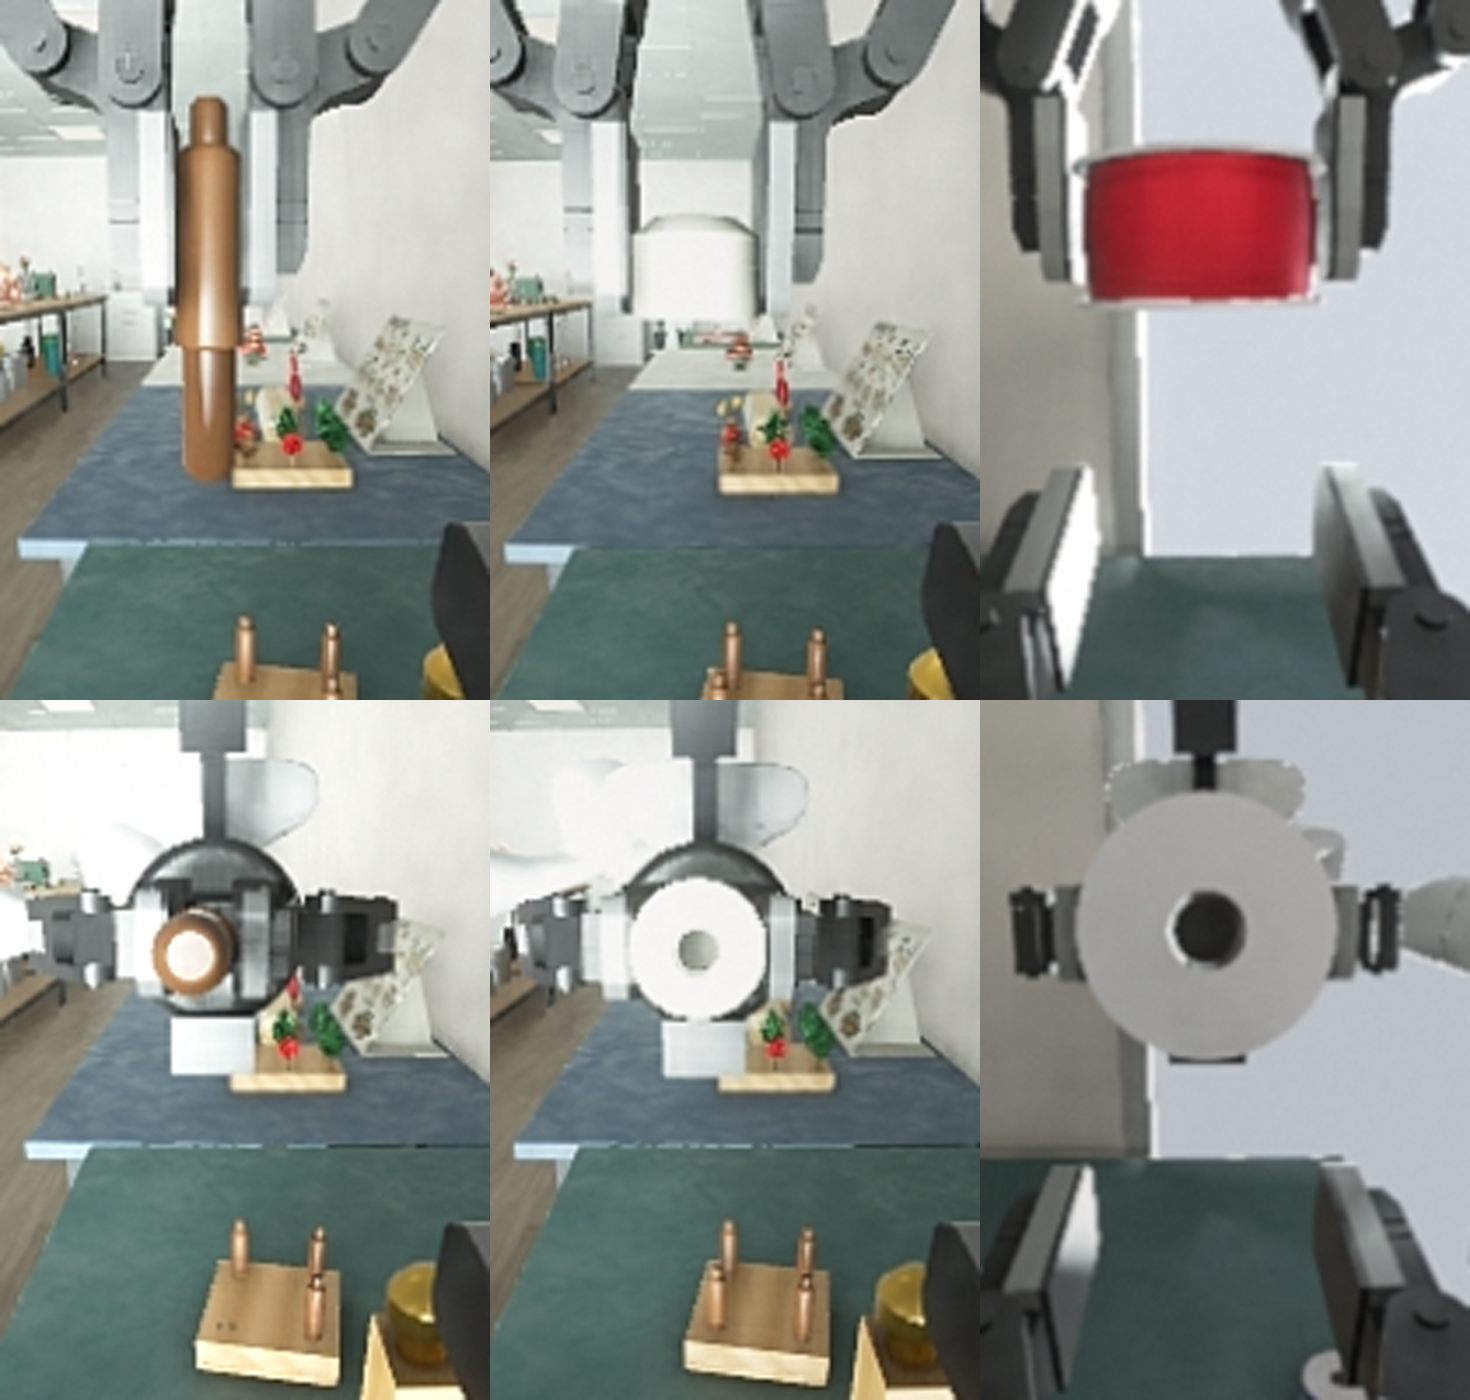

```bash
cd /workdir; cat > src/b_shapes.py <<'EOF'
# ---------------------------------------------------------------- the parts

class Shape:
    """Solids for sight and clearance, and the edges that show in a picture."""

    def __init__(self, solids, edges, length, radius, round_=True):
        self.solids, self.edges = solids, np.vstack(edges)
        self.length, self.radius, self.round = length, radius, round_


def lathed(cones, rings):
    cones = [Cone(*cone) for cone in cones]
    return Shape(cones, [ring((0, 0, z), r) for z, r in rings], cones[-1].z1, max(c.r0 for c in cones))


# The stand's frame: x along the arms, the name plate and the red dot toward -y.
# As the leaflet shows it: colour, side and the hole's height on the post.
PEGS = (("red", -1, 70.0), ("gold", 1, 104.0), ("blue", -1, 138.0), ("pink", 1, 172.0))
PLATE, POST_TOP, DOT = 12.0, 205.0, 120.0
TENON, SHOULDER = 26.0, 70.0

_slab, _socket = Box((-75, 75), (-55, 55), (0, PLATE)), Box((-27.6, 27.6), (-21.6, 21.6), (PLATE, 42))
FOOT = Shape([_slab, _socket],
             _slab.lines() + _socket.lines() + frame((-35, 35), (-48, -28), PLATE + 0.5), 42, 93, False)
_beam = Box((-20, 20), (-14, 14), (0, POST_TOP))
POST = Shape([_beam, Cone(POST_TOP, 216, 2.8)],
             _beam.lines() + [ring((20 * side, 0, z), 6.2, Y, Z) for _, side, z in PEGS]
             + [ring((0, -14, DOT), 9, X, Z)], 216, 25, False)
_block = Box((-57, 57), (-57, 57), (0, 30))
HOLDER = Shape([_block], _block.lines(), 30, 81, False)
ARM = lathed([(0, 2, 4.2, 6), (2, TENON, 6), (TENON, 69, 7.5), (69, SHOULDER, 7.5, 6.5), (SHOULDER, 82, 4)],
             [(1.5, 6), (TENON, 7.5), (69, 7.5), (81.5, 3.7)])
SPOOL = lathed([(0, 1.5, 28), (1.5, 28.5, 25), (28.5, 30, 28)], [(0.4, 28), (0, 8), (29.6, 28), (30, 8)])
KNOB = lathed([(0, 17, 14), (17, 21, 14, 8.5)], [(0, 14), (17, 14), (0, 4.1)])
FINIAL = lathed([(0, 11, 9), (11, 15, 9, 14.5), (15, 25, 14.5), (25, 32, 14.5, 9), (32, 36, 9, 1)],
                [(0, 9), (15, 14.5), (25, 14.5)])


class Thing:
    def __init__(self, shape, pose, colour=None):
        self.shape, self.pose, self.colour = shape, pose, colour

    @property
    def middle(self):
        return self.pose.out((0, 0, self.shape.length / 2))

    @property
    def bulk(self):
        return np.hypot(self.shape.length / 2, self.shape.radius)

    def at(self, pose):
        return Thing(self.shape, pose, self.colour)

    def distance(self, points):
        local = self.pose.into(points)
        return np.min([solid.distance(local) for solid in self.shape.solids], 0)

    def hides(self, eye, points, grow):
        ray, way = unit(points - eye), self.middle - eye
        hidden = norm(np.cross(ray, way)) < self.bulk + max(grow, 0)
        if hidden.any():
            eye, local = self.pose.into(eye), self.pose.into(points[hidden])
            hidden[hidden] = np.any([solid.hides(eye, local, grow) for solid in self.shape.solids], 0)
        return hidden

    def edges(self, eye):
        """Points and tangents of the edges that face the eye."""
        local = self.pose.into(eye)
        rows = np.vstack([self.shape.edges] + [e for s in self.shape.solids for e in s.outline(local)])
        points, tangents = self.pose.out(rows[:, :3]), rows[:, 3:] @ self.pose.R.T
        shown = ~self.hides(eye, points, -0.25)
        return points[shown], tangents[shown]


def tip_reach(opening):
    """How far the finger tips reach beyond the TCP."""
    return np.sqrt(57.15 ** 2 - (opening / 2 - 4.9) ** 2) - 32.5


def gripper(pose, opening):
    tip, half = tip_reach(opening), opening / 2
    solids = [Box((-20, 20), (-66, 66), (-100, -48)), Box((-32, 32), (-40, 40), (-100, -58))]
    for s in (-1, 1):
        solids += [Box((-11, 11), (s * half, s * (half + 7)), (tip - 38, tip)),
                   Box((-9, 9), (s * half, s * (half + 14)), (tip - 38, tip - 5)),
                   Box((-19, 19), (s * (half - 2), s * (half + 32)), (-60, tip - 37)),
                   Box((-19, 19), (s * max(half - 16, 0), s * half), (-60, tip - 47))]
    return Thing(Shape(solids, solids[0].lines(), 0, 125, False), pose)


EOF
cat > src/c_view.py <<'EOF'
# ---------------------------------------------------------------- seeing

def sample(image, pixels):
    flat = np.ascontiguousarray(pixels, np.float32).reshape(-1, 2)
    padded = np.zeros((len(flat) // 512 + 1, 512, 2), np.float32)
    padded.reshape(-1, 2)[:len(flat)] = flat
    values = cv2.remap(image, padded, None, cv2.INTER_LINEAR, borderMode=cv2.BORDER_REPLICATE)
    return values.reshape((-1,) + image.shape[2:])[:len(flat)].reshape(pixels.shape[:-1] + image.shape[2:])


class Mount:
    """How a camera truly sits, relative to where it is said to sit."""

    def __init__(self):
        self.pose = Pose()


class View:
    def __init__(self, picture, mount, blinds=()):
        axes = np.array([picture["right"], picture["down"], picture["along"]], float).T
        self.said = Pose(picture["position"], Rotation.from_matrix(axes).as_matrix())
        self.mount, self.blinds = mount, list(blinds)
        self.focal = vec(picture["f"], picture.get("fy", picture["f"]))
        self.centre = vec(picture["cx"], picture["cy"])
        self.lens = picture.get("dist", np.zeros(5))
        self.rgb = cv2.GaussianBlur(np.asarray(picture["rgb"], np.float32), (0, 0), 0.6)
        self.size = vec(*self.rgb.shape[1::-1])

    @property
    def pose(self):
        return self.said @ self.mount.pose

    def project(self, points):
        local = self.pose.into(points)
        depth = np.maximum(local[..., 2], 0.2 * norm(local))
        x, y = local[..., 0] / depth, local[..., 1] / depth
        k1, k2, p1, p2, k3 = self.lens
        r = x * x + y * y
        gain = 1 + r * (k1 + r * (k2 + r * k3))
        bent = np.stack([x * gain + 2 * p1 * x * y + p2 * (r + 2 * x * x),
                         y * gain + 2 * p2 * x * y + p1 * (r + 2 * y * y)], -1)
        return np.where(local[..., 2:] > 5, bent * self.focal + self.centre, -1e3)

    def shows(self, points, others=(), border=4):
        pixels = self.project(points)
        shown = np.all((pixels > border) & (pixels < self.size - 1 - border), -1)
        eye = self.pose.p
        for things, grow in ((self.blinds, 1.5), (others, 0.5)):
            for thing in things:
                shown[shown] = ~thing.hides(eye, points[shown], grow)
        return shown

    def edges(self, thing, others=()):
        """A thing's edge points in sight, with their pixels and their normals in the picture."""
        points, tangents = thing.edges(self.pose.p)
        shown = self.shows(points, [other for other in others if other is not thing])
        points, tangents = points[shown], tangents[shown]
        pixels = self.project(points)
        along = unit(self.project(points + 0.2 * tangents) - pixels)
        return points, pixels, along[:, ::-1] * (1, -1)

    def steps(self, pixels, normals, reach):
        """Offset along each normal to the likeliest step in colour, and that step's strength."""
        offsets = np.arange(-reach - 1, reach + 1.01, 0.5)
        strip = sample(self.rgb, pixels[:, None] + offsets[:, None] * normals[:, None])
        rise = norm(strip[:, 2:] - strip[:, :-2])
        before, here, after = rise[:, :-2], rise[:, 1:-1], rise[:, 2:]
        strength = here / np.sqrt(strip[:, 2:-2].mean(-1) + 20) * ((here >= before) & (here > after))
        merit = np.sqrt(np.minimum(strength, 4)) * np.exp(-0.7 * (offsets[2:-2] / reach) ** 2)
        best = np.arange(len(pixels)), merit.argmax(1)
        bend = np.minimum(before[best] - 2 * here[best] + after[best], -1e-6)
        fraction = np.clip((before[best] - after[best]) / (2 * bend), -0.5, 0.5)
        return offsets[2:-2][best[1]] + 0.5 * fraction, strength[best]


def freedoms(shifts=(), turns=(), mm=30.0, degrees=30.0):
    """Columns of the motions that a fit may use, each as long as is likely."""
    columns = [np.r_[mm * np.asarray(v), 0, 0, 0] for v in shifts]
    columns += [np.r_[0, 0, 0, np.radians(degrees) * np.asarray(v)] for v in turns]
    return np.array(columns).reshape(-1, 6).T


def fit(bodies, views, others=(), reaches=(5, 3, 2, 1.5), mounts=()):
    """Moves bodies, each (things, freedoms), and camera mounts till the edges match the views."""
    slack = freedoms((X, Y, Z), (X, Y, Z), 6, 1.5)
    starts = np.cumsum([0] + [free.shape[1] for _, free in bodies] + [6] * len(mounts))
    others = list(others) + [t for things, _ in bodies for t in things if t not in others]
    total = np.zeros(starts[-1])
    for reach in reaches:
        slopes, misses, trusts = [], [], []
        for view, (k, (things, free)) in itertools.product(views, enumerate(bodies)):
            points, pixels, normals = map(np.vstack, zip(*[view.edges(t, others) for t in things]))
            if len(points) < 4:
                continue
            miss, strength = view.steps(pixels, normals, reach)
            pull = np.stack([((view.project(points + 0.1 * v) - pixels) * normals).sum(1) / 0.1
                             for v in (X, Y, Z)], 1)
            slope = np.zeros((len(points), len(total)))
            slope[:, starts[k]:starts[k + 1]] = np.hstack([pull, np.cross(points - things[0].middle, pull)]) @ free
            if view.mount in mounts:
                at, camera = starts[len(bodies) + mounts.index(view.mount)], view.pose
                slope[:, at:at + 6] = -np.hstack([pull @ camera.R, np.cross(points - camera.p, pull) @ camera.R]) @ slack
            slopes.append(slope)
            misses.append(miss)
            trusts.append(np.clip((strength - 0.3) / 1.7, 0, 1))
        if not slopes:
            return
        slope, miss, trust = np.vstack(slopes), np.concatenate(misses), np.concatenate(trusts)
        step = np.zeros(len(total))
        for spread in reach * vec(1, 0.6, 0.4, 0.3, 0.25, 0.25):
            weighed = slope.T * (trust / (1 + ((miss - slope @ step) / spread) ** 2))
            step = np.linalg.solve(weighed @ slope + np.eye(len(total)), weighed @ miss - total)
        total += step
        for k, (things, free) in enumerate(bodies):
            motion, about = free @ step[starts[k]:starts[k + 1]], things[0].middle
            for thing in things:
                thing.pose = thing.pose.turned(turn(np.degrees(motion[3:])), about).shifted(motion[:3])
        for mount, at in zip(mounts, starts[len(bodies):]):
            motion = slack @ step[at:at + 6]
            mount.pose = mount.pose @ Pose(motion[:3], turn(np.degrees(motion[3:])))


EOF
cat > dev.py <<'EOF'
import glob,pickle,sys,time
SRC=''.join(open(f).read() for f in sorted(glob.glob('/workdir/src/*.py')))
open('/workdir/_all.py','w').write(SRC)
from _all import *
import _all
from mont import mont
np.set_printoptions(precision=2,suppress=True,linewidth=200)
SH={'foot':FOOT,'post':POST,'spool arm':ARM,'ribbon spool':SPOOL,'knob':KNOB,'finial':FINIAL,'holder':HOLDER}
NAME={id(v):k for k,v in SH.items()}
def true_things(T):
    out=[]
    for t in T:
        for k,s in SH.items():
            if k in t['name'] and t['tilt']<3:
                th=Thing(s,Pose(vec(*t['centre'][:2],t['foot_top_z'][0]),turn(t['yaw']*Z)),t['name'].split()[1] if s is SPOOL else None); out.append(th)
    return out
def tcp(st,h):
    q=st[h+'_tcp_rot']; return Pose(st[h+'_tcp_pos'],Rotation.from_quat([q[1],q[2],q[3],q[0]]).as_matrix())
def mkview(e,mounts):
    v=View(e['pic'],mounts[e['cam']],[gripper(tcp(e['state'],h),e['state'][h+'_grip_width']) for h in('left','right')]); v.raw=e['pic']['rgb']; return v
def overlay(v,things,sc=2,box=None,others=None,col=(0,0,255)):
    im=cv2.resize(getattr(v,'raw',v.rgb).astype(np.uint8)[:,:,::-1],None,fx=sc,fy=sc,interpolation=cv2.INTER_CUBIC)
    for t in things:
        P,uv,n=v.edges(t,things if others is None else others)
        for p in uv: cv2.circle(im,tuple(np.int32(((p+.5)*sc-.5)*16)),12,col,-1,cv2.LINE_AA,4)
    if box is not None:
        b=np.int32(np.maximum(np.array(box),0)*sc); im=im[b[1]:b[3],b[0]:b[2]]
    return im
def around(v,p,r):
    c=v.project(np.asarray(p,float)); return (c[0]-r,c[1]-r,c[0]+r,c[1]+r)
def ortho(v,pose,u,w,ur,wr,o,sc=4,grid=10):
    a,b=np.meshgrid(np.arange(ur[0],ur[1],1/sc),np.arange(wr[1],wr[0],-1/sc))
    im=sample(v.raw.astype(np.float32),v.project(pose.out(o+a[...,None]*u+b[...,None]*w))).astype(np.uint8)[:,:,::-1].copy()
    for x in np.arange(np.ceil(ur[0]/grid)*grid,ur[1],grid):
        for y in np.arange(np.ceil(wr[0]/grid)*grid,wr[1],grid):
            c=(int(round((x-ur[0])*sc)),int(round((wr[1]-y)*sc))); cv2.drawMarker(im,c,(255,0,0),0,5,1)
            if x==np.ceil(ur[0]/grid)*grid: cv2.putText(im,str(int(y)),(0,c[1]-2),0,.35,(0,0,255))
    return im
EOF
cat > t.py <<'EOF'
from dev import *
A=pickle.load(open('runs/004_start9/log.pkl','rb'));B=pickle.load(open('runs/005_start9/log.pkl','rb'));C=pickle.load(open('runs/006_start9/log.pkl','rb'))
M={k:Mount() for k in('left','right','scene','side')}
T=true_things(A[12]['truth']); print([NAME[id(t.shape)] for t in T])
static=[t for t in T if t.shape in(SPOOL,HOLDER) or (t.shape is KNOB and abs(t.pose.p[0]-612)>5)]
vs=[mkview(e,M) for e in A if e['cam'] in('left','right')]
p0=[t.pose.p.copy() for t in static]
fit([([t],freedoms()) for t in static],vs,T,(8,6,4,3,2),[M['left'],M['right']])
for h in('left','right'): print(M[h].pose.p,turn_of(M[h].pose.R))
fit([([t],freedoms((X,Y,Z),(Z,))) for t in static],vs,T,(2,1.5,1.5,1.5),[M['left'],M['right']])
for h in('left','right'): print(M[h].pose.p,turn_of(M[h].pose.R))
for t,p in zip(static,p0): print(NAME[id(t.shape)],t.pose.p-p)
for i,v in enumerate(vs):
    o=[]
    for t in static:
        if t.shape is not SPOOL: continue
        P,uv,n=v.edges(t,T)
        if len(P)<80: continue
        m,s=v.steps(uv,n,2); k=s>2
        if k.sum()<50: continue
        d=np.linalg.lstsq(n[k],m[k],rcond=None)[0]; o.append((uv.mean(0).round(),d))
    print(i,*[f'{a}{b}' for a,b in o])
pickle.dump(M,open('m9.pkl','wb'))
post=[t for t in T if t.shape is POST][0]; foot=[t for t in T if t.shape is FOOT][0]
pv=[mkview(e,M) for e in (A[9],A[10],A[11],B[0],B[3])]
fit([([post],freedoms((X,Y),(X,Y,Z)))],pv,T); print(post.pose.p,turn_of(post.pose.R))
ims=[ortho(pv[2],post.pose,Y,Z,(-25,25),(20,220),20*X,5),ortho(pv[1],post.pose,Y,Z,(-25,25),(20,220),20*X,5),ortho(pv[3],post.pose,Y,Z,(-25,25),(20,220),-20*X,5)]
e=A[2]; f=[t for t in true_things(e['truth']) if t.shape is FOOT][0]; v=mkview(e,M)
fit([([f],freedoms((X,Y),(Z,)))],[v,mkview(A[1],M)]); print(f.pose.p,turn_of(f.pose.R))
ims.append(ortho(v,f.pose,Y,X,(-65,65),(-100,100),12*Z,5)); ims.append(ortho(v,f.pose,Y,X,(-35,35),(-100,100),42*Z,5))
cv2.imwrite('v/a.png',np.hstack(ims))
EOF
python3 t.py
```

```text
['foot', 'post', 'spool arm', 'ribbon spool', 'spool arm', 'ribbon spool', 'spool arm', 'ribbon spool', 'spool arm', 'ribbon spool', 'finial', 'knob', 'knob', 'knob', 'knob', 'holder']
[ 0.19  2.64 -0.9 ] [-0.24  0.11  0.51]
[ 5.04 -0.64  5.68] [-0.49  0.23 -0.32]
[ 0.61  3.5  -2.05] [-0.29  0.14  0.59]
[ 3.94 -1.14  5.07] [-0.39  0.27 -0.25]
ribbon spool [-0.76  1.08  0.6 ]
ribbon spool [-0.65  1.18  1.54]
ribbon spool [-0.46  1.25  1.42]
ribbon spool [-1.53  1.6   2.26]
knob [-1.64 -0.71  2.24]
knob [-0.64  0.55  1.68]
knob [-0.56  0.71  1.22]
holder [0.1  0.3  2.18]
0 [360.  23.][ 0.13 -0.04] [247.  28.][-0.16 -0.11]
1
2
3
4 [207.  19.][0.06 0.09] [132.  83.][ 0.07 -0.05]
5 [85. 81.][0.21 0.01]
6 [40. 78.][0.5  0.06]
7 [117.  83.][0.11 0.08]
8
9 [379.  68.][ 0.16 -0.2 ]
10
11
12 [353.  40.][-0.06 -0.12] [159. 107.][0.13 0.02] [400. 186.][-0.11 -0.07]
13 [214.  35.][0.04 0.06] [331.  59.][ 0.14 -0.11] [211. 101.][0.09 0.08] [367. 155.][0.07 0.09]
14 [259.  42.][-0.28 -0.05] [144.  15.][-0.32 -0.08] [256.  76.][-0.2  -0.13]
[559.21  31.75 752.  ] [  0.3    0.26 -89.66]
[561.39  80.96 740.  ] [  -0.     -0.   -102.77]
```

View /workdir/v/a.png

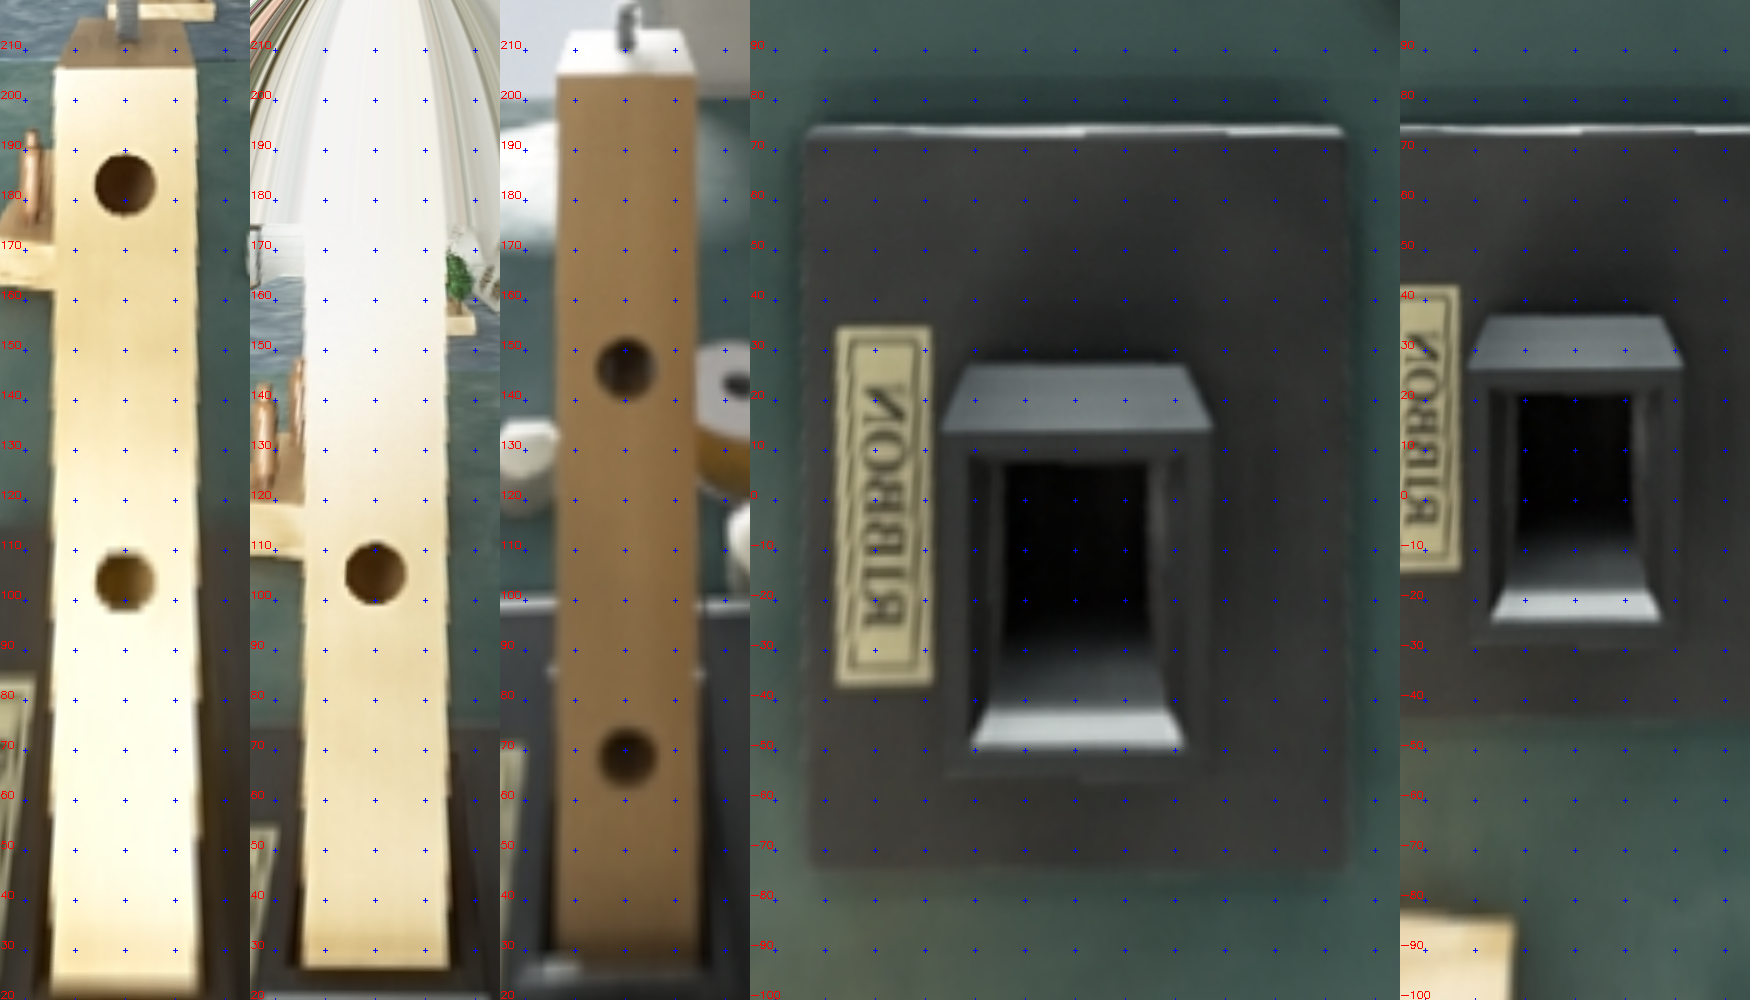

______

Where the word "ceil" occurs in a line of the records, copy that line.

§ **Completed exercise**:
    for x in np.arange(np.ceil(ur[0]/grid)*grid,ur[1],grid):
        for y in np.arange(np.ceil(wr[0]/grid)*grid,wr[1],grid):
            if x==np.ceil(ur[0]/grid)*grid: cv2.putText(im,str(int(y)),(0,c[1]-2),0,.35,(0,0,255))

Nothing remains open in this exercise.